There's another thing happening with bench planes. The body of a bench plane is divided into three sections. The toe and heel sections are solid wood and the escapement has only air and thin sides or cheeks that have a triangular shape. These thin cheeks absorb or lose moisture faster than the solid thick sections. As they expand and contract more than the adjacent solid sides, they force the planes of the soles of the heel and toe out of alignment. This is taken care of on the traditional smooth plane by the coffin shape which exposes the end grain of the sides. The sides of the heel and toe thus are able to maintain a similar moisture content as the cheeks. We prefer the 18th Century style longer planes because the height of their bodies is less and it limits this effect.

The toe and heel sections, on a coffin shaped smoothing plane, are kept as short as possible. The heel, bed, breast and toe are all end grain and moisture moves relatively freely to and from them. The center of the mass of the heel and toe sections, because of the angled breast and bed, will be low and relatively close to the sole. The moisture carrying capability of the rays comes into play here and helps keep the center areas of these sections in equilibrium.

During drying times the plasticity of the wood shows up as a hump in the heel section of the sole and a smaller one in the sole of the toe. At the beginning of wet seasons, these locations will be slightly concave. The concavity rarely has much effect on the plane's performance. The humps, however, impair its use or keep it from functioning at all. This is when the user must tune the plane.

Tuning is simply carefully planing, scraping or lapping away these humps. Care should be taken to never remove more than necessary. High spots on the sole of light colored wood can be marked by running the plane over carbon paper on plate glass or a surface plate. A fresh newspaper can be used instead of carbon paper but the marked areas will be lighter. A light dusting of the glass with blue chalk can be used for planes of dark wood.

We think that what has usually been attributed to wear was actually the result of seasonal tuning. Evidence suggests to us that many early carpenters and joiners were too aggressive in this tuning and far more of the sole was removed than necessary.

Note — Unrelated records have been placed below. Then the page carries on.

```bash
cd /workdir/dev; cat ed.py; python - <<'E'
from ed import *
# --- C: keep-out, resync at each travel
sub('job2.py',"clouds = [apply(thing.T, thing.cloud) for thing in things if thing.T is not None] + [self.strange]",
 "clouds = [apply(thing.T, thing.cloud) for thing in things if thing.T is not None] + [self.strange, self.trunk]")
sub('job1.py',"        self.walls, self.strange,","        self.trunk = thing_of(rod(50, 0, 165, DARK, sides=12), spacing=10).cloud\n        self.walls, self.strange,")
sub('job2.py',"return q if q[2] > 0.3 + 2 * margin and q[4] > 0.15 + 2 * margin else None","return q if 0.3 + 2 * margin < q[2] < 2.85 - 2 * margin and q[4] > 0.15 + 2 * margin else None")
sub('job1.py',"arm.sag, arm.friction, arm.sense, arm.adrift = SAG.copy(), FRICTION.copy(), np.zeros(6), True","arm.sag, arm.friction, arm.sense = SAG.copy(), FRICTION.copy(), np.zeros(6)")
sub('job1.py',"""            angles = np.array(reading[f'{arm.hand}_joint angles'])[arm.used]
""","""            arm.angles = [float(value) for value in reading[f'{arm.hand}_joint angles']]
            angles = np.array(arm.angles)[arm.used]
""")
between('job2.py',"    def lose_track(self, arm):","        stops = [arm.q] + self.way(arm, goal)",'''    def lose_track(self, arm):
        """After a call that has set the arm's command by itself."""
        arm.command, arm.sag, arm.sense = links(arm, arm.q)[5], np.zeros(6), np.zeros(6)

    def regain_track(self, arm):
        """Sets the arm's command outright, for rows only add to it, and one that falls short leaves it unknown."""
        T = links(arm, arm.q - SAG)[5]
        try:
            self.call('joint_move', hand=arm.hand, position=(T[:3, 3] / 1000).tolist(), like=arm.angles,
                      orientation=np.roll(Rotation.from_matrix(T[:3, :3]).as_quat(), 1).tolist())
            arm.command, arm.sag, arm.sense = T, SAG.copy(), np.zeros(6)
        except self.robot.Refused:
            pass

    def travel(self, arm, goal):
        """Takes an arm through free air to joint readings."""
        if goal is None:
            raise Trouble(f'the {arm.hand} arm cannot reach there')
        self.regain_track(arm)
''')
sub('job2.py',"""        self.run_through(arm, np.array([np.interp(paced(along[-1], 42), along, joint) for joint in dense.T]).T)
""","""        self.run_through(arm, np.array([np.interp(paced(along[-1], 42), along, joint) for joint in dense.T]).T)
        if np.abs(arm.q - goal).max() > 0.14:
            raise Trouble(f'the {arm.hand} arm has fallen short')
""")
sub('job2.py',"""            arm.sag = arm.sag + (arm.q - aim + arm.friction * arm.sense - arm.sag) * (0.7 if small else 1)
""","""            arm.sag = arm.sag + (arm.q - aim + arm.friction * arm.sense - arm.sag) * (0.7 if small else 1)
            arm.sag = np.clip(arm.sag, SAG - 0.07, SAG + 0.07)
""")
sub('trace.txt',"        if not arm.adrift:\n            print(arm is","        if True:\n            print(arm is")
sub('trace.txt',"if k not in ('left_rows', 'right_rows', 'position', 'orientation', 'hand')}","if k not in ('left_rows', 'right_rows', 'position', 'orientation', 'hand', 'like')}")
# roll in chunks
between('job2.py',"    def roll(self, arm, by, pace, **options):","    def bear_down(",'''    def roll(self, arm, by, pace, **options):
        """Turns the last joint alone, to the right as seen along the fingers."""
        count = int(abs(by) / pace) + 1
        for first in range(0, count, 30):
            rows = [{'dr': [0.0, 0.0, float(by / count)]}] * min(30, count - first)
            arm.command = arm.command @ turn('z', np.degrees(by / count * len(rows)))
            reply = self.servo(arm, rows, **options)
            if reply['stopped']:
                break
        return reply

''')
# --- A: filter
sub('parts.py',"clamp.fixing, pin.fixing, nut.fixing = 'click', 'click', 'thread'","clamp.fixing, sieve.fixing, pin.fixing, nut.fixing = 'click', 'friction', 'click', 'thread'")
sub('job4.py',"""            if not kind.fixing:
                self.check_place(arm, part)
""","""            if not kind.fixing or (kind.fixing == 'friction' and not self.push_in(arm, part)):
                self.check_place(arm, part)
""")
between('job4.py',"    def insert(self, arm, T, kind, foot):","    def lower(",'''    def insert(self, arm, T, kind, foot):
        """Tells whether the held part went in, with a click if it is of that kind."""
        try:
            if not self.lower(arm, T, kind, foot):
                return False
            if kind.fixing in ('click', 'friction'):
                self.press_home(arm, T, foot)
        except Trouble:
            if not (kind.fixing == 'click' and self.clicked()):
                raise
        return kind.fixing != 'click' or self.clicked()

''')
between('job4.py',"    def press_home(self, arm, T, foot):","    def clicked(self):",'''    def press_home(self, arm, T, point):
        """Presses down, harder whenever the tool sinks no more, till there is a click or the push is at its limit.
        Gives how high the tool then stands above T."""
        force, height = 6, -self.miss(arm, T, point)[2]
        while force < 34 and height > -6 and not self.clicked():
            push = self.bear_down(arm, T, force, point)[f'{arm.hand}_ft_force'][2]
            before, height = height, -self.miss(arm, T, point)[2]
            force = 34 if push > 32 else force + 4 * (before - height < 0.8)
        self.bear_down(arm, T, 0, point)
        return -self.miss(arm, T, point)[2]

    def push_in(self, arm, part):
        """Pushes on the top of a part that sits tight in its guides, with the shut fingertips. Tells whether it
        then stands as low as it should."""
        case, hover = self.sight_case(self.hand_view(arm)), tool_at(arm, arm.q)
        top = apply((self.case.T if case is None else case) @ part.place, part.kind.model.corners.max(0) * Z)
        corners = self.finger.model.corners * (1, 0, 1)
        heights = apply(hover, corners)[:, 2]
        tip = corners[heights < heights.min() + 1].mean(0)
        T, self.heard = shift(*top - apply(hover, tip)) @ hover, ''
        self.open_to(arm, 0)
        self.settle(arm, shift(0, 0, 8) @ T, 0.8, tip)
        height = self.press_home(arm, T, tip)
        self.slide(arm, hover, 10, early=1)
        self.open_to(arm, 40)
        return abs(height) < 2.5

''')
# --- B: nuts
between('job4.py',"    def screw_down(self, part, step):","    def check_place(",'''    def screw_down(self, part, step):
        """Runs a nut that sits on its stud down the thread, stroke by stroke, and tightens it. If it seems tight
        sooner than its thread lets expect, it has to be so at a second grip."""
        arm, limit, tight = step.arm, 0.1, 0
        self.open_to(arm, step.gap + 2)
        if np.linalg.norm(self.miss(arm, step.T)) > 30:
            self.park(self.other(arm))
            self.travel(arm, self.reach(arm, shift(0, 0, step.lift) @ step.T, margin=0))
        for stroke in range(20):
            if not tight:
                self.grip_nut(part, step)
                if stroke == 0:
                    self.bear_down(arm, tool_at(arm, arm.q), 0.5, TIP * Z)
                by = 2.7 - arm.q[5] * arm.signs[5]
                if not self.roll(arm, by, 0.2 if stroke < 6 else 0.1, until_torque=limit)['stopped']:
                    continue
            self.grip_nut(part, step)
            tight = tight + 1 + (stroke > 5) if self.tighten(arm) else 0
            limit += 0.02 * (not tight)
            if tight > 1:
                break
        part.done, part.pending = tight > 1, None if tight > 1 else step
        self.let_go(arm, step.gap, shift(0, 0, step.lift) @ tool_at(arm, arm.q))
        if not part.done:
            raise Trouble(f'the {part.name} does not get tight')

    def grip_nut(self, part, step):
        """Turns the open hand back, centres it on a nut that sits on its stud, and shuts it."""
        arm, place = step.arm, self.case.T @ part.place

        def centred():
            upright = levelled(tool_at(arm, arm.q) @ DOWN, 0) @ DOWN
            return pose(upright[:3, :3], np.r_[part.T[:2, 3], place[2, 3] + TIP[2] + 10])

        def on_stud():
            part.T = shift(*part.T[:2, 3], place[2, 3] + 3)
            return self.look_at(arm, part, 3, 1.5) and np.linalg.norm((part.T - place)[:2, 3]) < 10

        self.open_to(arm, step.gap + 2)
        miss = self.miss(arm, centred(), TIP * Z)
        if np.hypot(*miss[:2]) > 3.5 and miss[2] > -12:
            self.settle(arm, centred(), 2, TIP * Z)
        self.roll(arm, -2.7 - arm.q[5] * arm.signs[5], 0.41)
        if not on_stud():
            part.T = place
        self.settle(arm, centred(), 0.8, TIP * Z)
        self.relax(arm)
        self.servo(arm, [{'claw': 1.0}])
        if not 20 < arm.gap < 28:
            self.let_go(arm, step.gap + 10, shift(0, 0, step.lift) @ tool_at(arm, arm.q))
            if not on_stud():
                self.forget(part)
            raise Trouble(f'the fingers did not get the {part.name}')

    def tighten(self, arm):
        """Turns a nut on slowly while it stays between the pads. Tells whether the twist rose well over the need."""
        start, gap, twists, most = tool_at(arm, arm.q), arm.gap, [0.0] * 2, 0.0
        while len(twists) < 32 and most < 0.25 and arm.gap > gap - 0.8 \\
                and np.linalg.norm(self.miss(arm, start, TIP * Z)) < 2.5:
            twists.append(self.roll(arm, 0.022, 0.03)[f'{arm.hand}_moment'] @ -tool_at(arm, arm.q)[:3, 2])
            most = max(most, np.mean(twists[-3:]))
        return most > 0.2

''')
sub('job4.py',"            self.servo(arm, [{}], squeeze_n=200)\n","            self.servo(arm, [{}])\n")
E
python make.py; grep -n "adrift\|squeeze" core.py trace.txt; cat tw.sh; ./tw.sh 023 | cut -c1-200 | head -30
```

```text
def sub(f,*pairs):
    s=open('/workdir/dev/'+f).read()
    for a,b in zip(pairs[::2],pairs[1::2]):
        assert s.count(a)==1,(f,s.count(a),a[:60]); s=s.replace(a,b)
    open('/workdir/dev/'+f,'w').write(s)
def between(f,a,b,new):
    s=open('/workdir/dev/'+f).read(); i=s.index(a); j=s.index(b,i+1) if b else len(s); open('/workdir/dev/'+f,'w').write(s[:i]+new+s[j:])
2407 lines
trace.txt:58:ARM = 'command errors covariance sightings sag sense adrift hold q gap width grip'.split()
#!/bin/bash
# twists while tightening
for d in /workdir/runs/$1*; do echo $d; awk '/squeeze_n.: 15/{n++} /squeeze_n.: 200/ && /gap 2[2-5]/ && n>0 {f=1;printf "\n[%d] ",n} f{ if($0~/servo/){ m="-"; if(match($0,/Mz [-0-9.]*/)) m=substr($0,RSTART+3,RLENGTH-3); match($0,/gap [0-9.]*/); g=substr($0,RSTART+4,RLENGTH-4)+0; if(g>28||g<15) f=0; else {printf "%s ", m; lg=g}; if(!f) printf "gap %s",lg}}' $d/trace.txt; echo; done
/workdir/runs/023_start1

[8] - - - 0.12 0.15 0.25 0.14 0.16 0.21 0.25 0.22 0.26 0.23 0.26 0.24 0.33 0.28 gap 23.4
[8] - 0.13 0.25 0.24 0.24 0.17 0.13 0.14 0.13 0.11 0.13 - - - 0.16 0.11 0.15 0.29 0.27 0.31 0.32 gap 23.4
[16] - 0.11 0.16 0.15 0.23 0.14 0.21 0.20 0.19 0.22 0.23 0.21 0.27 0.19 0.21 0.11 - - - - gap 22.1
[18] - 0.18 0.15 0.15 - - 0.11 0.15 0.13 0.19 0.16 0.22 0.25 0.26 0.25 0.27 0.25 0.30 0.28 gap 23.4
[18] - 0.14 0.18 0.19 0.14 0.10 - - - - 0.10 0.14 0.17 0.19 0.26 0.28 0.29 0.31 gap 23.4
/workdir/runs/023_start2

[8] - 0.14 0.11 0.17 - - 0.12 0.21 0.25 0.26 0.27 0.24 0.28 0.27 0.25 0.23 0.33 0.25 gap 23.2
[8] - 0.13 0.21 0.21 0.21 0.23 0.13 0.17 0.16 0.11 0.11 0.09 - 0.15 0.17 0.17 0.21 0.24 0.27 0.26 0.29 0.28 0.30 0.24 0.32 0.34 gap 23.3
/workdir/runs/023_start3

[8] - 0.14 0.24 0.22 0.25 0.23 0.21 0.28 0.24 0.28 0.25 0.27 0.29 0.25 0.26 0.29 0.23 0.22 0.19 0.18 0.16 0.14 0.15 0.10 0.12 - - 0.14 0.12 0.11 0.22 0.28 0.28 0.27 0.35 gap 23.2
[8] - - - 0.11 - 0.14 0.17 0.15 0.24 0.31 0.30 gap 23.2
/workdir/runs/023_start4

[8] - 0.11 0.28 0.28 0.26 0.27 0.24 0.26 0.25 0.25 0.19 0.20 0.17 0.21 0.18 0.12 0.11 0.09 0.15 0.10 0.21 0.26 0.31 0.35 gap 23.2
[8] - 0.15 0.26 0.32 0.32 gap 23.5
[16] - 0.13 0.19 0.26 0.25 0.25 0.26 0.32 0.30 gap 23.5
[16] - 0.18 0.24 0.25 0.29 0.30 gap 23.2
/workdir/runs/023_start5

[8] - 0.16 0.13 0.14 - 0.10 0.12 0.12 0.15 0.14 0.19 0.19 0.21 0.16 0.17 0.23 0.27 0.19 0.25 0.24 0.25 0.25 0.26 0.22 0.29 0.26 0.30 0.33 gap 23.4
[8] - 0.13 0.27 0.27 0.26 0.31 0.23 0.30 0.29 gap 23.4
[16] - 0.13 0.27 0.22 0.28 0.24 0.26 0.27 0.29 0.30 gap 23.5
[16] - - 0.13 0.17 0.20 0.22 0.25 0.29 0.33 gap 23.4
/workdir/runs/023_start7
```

During high humidity times early in a plane's usable life, the concave areas may need to be dressed in this manner. It's also possible that one may have to adjust the fit of the wedge once or very rarely twice on a new plane. This can be done with a scraper, chisel or plane making float.

A properly constructed and tuned wooden plane should have all the features of a great plane. Firm bedding of a relatively thick iron, a true sole and a mouth that's tight enough for its intended purpose. Wooden planes also offer a wider variety of bed angles and this makes them ideal for many difficult woods because the cutting action can be matched to the wood. Properly sharpened and in the hands of a user who has mastered the basic woodworking techniques, there's no reason wooden planes won't perform as well or better than any metal plane.

Any plane, metal or wood, is essentially a high maintenance tool. Wooden planes are treasured for the feed back they give the user during use. The factors that effect a wood-bodied plane's performance are exactly the same ones that are changing the material these tools are working on at any given point. A competent craftsman can learn to read the subtle changes in his wooden plane's performance and understand what's happening to the material for his current project. Working with a high degree of accuracy requires this knowledge and a wooden plane's capability of providing it is rarely discussed.